With the resonant circuit, the power requirement reduction
corresponds to the Q-factor of resonance. It is noted that in the
illustrated embodiment, the capacitive load of the acoustic
transducer functions as a "charge reflector". In effect, charge
"reflects" from the acoustic transducer when the transducer is
driven and is "caught" by the secondary winding of the transformer
406 to be reused. The electrical resonance frequency of the driver
amplifier 118, the center frequency of the acoustic transducer 0,
and the ultrasonic carrier frequency preferably have the same
frequency value.
It should be understood that the transformer 406 may alternatively
be provided with a relatively low secondary inductance, and an
inductor (not shown) may be added in series with the acoustic
transducer 0 to provide the desired electrical resonance frequency.

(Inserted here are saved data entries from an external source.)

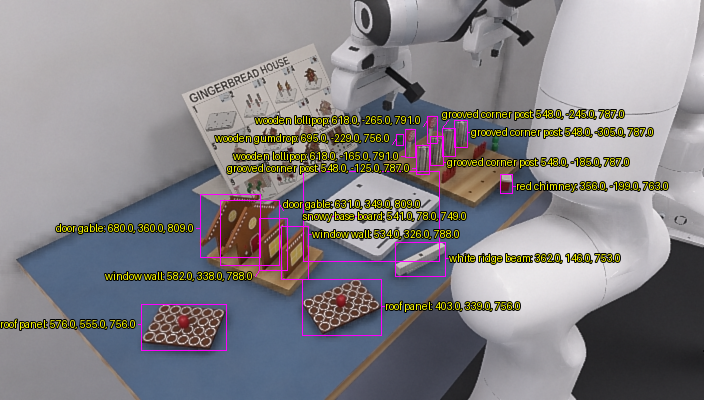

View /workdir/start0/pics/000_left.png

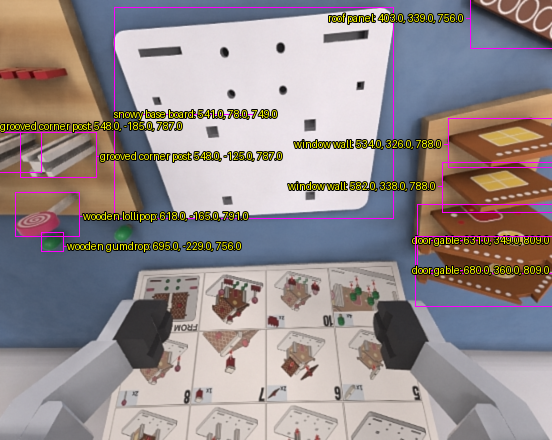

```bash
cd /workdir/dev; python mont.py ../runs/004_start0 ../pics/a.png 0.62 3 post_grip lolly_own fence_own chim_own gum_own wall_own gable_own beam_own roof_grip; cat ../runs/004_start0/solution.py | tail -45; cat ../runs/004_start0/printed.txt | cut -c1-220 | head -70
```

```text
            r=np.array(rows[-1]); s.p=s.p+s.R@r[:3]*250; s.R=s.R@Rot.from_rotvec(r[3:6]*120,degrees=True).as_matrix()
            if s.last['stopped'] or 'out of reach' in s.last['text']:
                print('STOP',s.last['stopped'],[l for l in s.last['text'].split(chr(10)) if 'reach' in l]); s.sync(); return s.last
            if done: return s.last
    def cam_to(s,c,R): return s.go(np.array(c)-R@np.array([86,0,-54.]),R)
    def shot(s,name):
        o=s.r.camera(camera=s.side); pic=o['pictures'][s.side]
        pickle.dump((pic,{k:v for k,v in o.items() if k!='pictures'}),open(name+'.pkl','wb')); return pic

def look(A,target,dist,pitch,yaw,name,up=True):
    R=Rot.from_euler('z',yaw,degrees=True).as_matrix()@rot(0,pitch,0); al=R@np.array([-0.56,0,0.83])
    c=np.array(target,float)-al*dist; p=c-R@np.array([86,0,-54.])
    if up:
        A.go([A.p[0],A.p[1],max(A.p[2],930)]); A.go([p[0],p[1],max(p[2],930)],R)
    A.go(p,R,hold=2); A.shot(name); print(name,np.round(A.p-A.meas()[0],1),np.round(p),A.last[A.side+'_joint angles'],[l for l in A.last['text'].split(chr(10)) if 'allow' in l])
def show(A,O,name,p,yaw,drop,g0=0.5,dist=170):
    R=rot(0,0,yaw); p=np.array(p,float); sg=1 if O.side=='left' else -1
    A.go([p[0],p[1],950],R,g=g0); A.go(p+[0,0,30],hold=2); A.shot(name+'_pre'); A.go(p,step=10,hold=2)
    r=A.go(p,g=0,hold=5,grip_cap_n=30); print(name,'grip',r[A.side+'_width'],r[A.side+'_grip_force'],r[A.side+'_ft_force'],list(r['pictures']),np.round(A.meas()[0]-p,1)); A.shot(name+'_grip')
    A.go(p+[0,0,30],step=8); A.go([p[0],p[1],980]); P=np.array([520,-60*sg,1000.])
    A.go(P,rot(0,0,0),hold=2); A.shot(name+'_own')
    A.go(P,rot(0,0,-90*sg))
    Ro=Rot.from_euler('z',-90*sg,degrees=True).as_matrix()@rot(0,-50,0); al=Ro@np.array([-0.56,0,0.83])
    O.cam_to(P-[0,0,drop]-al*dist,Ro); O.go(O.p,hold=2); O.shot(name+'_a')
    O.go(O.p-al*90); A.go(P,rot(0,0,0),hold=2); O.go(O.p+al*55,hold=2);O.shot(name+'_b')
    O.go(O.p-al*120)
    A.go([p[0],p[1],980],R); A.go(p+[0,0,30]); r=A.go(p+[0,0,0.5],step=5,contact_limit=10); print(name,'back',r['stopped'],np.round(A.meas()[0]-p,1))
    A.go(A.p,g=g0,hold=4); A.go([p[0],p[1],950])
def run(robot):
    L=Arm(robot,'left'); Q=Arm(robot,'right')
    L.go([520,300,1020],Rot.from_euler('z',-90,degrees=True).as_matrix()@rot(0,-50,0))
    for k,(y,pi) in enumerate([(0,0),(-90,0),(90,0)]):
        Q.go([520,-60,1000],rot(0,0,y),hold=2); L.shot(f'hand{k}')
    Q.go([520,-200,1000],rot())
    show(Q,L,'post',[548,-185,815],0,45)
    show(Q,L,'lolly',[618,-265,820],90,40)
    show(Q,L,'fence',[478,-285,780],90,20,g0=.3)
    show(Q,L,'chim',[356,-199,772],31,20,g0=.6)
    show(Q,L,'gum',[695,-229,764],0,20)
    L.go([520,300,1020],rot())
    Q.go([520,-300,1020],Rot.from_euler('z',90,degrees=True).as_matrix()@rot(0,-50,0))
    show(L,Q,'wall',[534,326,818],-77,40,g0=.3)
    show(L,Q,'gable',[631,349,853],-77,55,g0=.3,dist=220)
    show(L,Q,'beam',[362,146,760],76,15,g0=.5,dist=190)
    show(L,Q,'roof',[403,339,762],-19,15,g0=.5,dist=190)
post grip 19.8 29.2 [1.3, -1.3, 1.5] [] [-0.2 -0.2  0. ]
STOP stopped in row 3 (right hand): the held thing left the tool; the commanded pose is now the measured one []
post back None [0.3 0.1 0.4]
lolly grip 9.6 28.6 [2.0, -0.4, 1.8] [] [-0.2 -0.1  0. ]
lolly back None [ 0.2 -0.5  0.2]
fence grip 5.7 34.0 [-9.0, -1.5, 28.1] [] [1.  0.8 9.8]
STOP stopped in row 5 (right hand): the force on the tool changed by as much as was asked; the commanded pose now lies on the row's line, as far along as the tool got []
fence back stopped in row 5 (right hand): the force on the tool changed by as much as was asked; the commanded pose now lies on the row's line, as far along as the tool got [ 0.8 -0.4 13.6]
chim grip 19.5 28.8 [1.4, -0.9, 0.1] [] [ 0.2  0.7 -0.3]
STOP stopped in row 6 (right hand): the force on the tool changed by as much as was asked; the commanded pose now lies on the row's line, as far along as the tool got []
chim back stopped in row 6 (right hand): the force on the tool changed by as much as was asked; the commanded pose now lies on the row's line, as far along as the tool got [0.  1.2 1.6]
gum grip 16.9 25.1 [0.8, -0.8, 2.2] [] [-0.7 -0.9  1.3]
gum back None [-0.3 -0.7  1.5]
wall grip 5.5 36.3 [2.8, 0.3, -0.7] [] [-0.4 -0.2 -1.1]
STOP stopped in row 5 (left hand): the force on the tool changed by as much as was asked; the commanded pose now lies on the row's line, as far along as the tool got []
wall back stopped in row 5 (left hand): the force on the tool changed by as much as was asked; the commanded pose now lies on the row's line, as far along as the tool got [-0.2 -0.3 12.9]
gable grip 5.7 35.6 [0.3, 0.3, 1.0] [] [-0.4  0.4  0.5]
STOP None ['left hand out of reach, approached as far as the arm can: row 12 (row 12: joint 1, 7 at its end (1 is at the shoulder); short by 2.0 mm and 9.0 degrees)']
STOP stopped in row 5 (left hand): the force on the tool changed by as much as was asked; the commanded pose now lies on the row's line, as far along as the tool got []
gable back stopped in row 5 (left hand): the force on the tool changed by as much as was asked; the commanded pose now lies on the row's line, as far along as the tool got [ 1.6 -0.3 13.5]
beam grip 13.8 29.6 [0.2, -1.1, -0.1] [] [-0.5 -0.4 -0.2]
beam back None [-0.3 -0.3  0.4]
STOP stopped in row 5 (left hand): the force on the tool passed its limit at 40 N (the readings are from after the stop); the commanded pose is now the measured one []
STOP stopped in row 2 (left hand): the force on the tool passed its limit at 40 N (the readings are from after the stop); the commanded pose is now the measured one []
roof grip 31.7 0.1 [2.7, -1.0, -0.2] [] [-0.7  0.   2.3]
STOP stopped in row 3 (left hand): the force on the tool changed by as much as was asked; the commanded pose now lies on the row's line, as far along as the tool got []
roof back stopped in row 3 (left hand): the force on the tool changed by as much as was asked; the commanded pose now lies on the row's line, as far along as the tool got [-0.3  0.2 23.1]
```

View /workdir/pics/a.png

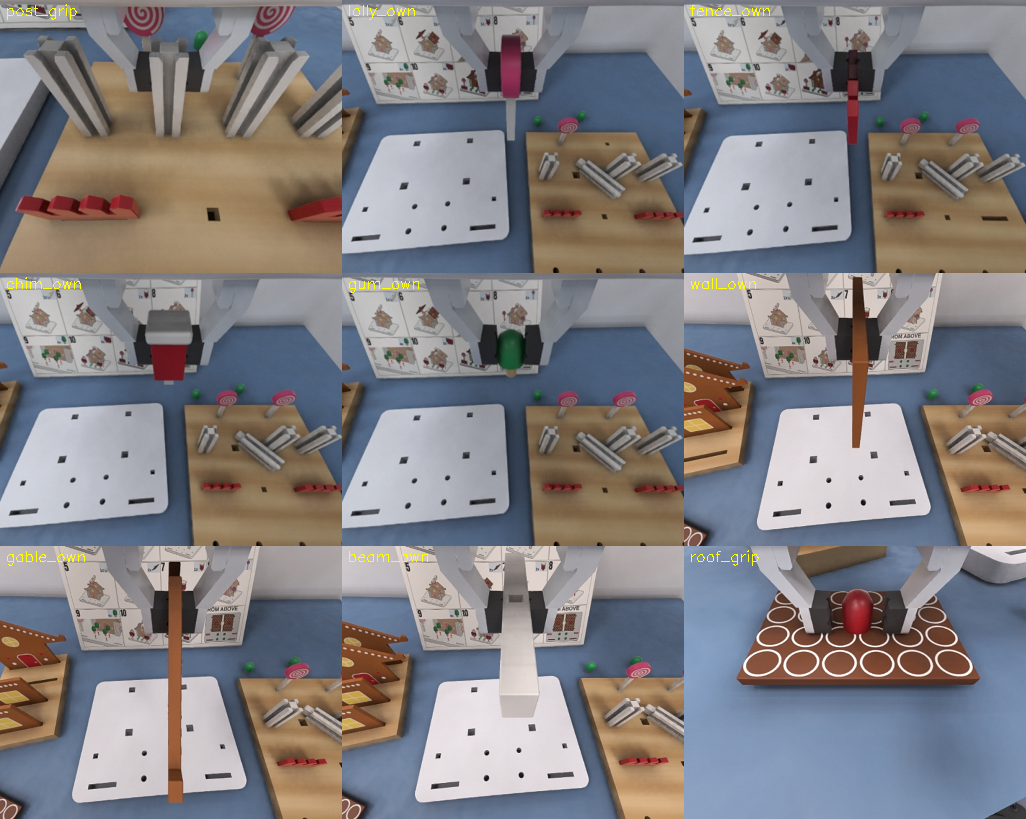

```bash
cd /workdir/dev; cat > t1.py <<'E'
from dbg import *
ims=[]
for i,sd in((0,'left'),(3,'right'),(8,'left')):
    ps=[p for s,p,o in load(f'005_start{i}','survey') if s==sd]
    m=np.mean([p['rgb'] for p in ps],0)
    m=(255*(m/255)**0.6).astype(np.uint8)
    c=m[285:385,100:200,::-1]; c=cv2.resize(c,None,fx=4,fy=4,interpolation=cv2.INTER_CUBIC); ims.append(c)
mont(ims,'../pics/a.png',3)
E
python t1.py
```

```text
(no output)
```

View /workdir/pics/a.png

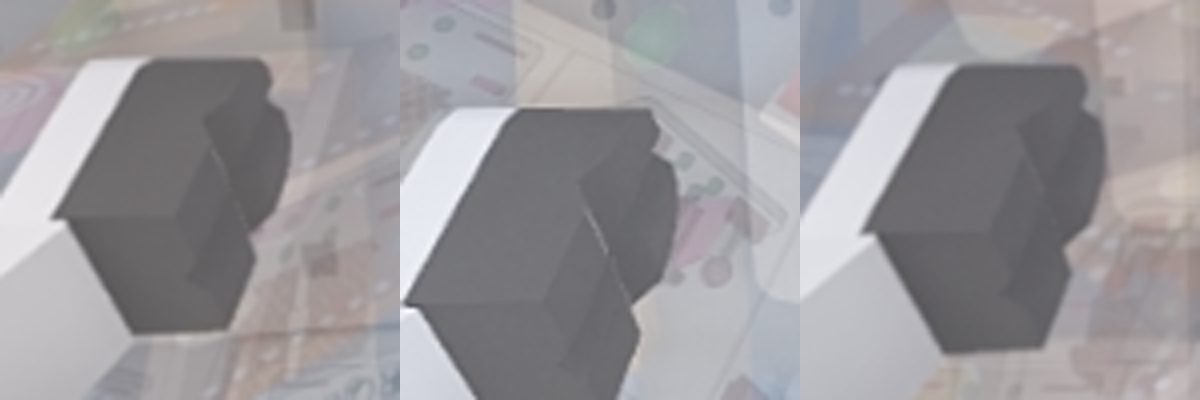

Further, if the transformer 406 has an inductance that is too large
to provide the desired resonance, then the effective inductance may
be suitably reduced by connecting an inductor in parallel with the
secondary winding. It is noted that the cost as well as the
physical size and weight of the driver amplifier 118 may be reduced
by suitably configuring the secondary inductance of the transformer
406. It is further noted that an acoustic transducer array having
acoustic transducers with different center frequencies may be
driven by a plurality of driver amplifiers tuned to the respective
center frequencies.
As described above, the delay circuit 120 (see FIG. 1) applies a
relative phase shift across all frequencies of the modulated
carrier signal so as to steer, focus, or shape ultrasonic beams
generated by the acoustic transducer array 122. The acoustic
transducer array 122, particularly the one-dimensional acoustic
transducer array 122 of FIG. 2a, is therefore well suited for use
as a phased array. Such phased arrays may be employed for
electronically steering audio beams toward desired locations along
selected projection paths, without requiring mechanical motion of
the acoustic transducer array 122. Further, the phased array may be
used to vary audio beam characteristics such as the beam width,
focus, and spread. Still further, the phased array may be used to
generate a frequency-dependent beam distribution, in which
modulated ultrasonic beams with different frequencies propagate
through the air along different projection paths. Moreover, a
suitably controlled phased array may transmit multiple ultrasonic
beams simultaneously so that multiple audible beams are generated
in the desired directions.
Specifically, the acoustic transducer array 122 is configured to
operate as a phased array by manipulating the phase relationships
between the acoustic transducers included therein to obtain a
desired interference pattern in the ultrasonic field. For example,
the one-dimensional acoustic transducer array 122 (see FIG. 2a) may
manipulate the phase relationships between the acoustic transducers
0-11 by way of the delay circuit 120 (see FIG. 1) so that
constructive interference of ultrasonic beams occurs in one
direction. As a result, the one-dimensional acoustic transducer
array 122 steers the modulated ultrasonic beam in that direction
electronically. For example, a rich, flexible audio scene of many
dynamic sound objects may be generated by changing the direction of
the modulated ultrasonic beam in this manner in real-time (e.g.,
via a computerized beam steering control device 124, see FIG.
1).
In one embodiment, the delay circuit 120 (see FIG. 1) linearly
distributes a predetermined time delay across the acoustic
transducers 0-11 (see FIG. 2a), the slope of which is proportional
to the sine of the steering angle, .theta.. In one embodiment, the
delay circuit 120 applies a time delay, d, defined as
d=(xsin(.theta.))/c, (2) in which "x" is the distance from one of
the acoustic transducers 0-11 and the location of the acoustic
transducer 0 in the array 122, and "c" is the speed of sound.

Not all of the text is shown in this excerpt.